Revierförster Reich erläuterte das Planwerk. Die Forstarbeit geschieht hauptsächlich in den Distrikten Wasen, Tannengarten und Schneiderin. Der Einschlag in den nächsten Jahren wird laut Reich bei 370 Festmeter liegen. Nach der Betriebsplanung kann voraussichtlich mit Einnahmen in Höhe von 20 100 Euro gerechnet werden. Für Holzernte, Kulturen, Forstschutz, Bestandspflege und den laufenden Betrieb werden voraussichtlich Ausgaben in Höhe von 19 650 Euro entstehen.

"Wenn man sich den Holzpreis ansieht, muss man froh über eine schwarze Null sein," kommentierte Schmid das Ergebnis. Der leichte Überschuss ist auch auf den Verkauf von Brennholz zurückzuführen, das Häuslesbesitzer vermehrt verfeuern und dafür jetzt einen höheren Preis zahlen müssen.

Obwohl Stürme den Wald in den vergangenen Jahren auslichteten, so Reich, sei eine weitere Durchforstung aus Gründen der Pflege und des alternden Bestand notwendig. "Wir werden prüfen, was noch drauf steht und feststellen, was wir noch schlagen können." Probleme bereiten nach wie vor der Läusebefall und in einzelnen Abschnitten der Borkenkäfer.

Seit neuestem treibt sich auch das Schwarzwild wieder im Tal herum.

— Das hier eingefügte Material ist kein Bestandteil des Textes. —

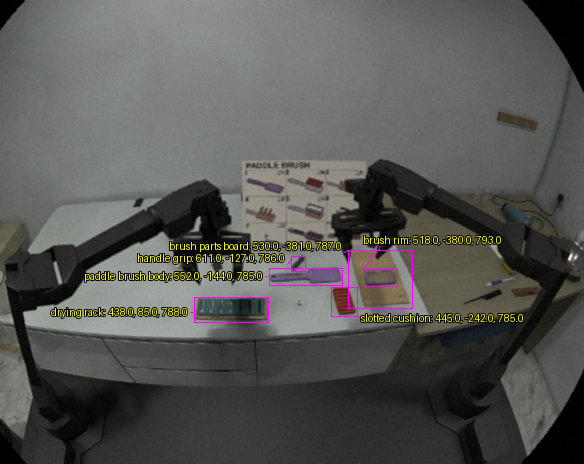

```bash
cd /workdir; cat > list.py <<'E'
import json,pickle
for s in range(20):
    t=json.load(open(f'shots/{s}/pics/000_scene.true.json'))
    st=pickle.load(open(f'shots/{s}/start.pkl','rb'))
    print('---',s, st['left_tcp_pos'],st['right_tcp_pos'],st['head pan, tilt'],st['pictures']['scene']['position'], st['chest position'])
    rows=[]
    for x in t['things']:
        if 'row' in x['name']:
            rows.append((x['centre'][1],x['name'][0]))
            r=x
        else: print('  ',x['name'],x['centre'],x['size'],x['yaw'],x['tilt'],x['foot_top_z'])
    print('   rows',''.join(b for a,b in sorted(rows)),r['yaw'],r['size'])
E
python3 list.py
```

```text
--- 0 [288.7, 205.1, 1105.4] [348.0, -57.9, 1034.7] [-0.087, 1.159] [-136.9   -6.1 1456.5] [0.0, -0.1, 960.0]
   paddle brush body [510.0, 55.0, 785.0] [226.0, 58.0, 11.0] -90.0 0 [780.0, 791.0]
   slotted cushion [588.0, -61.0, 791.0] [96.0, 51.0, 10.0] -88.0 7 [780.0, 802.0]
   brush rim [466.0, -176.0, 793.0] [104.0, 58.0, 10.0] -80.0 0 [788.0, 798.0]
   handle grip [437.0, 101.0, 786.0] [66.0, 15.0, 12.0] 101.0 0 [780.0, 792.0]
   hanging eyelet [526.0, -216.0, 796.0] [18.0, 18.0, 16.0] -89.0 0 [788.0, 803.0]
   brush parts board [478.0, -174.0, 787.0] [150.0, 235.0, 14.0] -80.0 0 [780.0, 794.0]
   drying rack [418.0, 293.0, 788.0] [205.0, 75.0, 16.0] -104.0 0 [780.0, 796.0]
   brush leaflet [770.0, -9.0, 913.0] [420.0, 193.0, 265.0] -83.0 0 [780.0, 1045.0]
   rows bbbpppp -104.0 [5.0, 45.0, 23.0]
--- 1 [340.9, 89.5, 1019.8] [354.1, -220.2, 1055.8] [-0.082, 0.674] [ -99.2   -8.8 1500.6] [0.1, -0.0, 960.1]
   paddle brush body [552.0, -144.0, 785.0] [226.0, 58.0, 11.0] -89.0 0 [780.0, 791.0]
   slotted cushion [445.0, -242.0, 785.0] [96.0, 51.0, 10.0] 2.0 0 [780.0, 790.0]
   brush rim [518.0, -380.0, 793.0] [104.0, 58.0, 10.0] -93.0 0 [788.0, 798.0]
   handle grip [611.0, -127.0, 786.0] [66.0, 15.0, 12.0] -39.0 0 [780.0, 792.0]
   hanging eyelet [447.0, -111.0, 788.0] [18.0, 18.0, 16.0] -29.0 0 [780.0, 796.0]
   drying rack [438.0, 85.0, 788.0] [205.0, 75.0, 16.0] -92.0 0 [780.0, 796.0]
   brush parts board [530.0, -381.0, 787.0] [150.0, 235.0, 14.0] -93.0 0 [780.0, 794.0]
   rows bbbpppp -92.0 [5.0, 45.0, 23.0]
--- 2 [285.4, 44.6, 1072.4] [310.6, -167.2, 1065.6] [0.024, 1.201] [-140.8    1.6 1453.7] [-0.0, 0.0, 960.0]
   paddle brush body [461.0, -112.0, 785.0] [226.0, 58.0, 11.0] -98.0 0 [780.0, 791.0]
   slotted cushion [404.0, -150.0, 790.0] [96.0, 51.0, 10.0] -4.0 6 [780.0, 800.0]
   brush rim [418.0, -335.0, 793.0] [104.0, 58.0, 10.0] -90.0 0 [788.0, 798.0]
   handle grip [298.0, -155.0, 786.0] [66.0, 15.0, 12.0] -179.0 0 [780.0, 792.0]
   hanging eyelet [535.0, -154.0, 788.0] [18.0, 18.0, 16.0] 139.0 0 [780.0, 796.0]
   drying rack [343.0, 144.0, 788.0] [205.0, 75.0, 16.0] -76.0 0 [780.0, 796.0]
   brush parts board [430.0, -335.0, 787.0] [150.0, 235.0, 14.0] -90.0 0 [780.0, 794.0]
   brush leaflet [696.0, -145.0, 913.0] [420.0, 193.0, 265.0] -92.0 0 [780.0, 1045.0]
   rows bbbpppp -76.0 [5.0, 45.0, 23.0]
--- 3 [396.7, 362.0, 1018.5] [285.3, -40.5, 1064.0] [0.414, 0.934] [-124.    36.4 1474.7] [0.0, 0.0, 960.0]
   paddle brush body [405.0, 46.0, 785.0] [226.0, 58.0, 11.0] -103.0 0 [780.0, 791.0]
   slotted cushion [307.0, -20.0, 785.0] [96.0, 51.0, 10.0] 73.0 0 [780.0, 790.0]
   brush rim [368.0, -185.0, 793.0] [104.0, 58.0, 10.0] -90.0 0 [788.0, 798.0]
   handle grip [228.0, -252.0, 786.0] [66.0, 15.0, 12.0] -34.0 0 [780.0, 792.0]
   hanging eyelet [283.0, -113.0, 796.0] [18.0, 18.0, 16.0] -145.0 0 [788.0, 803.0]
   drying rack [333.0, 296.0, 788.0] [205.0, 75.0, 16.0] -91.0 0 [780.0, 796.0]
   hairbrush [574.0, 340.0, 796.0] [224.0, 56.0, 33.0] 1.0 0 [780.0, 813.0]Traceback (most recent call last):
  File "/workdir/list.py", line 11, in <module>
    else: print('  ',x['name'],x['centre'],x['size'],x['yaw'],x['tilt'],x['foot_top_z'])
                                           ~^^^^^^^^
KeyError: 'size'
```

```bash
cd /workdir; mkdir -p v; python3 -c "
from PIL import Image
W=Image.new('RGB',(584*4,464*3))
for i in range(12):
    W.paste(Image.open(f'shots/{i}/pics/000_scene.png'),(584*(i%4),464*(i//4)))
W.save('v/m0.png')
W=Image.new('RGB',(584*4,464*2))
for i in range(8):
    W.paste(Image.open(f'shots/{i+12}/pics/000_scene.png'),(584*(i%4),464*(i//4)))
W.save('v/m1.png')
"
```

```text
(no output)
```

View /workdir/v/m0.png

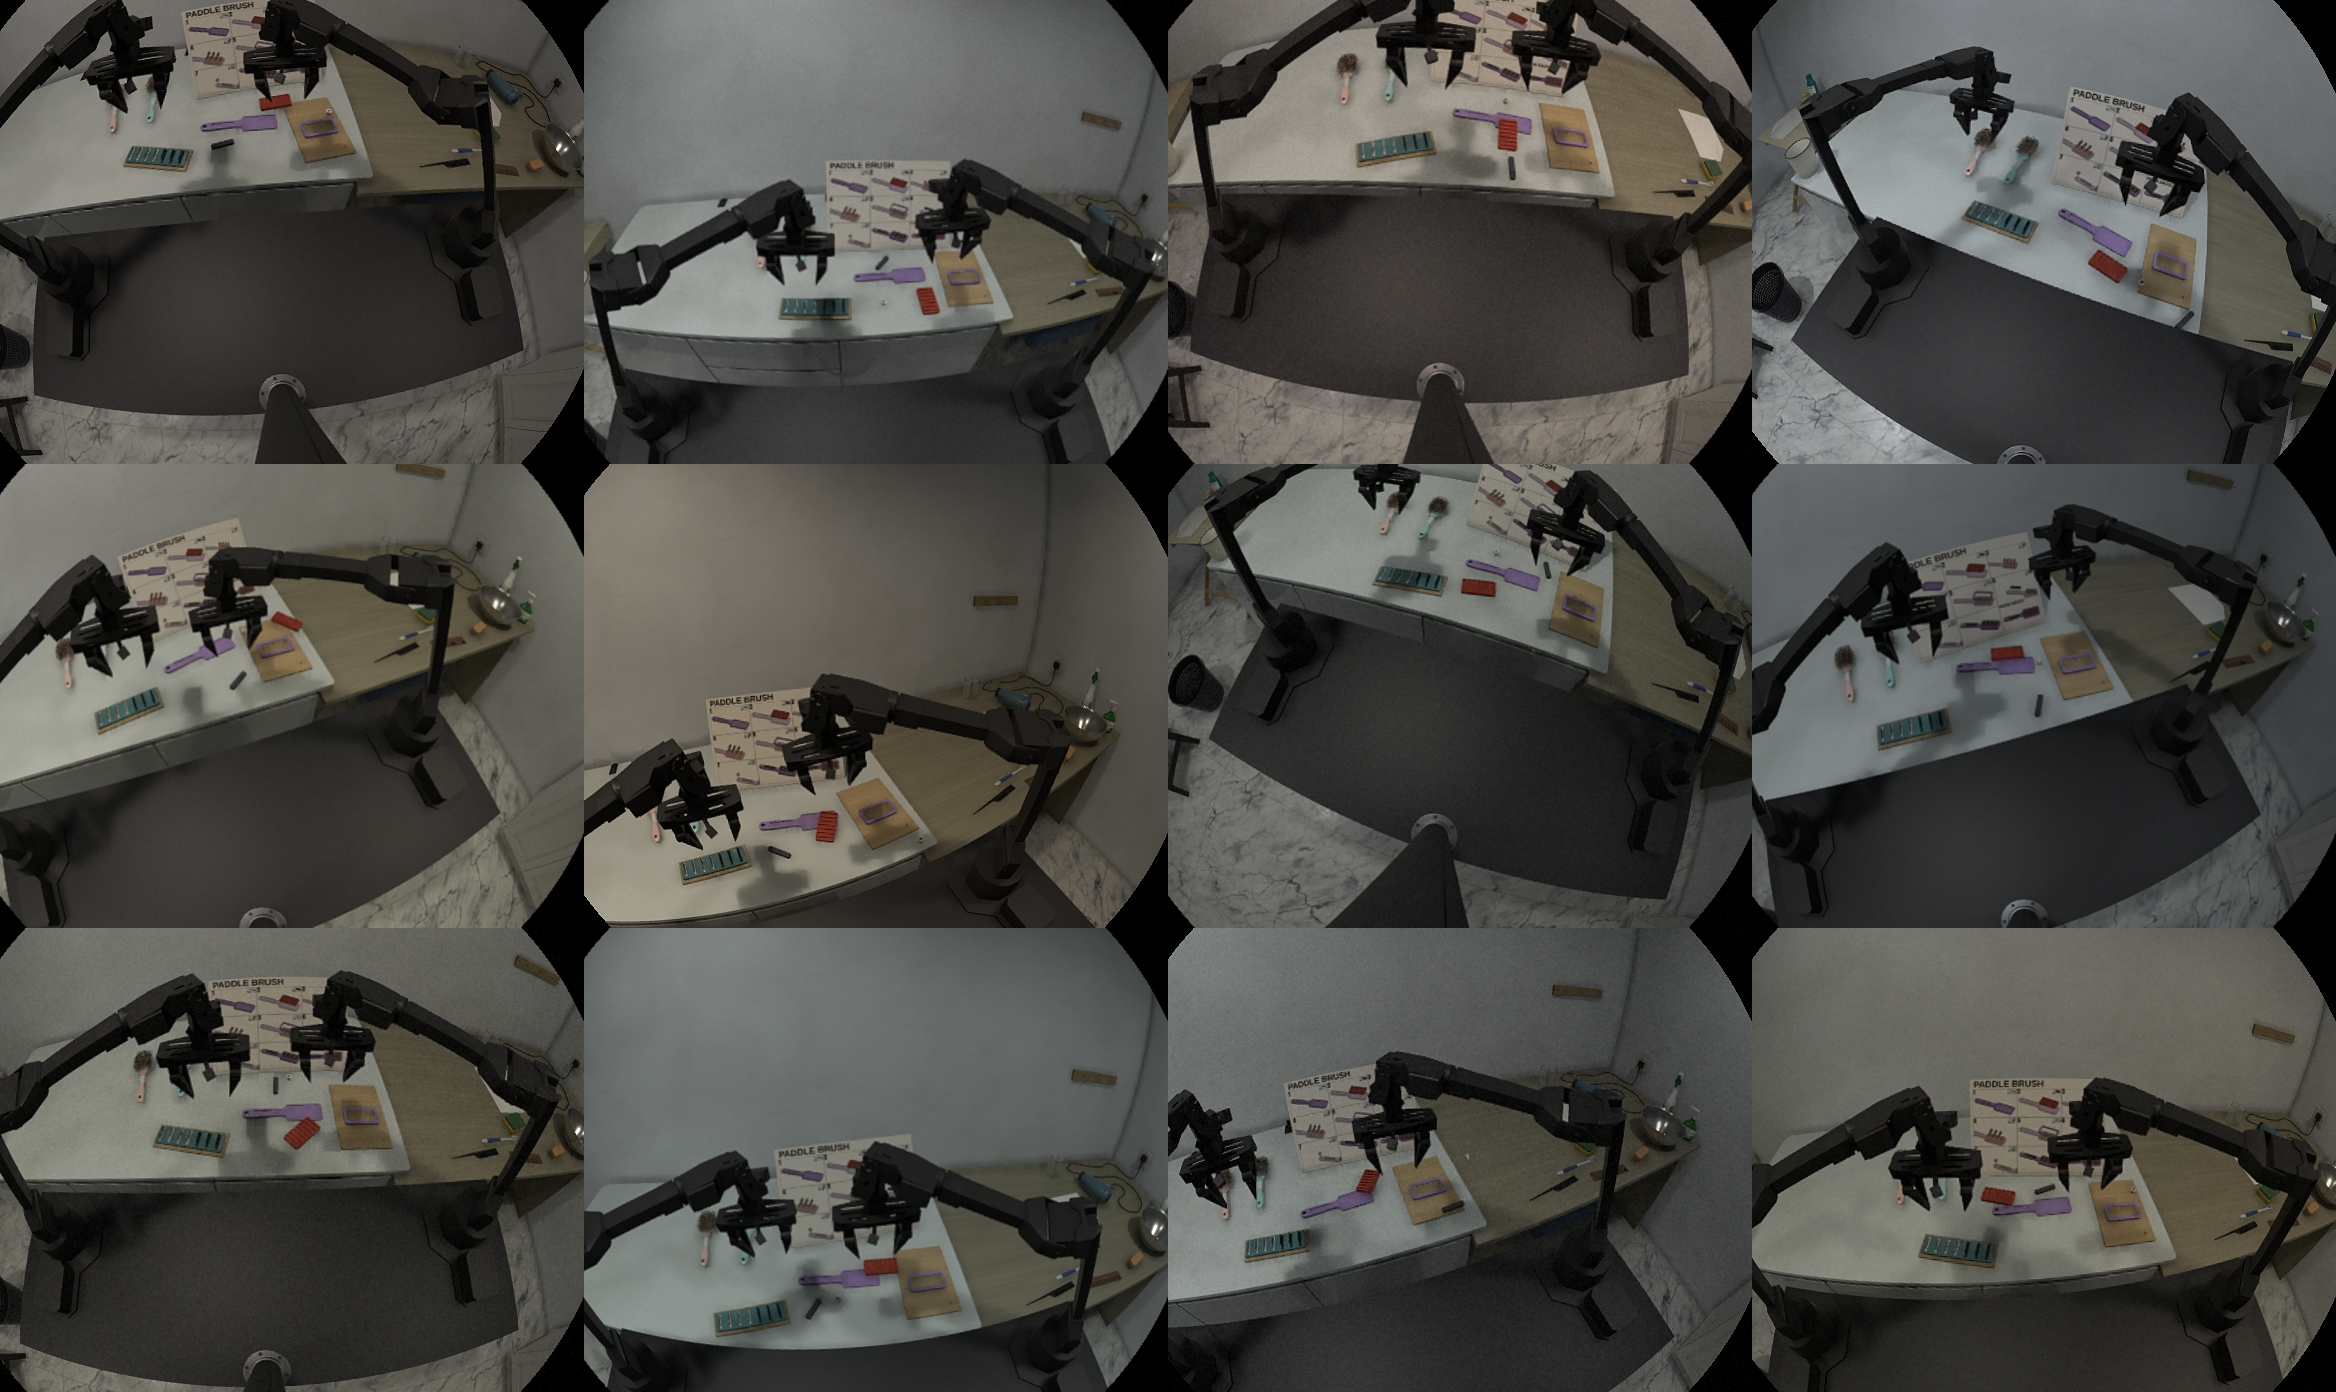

Reich geht davon aus, dass die Wildsäue entlang der Autobahn den Weg nach Schlierbach gefunden haben. Das ist für Kleingartenbesitzer ein Ärgernis, so Reich. Die Maisfelder locken das Schwarzwild zusätzlich an. Das Problem könne man nur mit einer professionellen Bejagung lösen. Reich will sich diese Option offen halten.

Der Zustand der Waldwege sei insgesamt gut. "Bis auf gewisse Bereiche, die von den Leitungsbauern in Mitleidenschaft gezogen wurden", sagte der Revierförster. An diesen Stellen sei eine Instandsetzung nötig, was in Zusammenarbeit mit der Gemeinde geschehe.